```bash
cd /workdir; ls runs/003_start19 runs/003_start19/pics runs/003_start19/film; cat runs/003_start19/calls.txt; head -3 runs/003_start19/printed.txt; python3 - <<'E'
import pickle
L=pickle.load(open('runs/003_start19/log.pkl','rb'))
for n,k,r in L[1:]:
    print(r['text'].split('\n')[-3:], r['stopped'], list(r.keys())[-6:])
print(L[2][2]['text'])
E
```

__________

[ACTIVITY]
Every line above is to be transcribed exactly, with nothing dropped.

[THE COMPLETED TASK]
```bash
cd /workdir; ls runs/003_start19 runs/003_start19/pics runs/003_start19/film; cat runs/003_start19/calls.txt; head -3 runs/003_start19/printed.txt; python3 - <<'E'
import pickle
L=pickle.load(open('runs/003_start19/log.pkl','rb'))
for n,k,r in L[1:]:
    print(r['text'].split('\n')[-3:], r['stopped'], list(r.keys())[-6:])
print(L[2][2]['text'])
E
```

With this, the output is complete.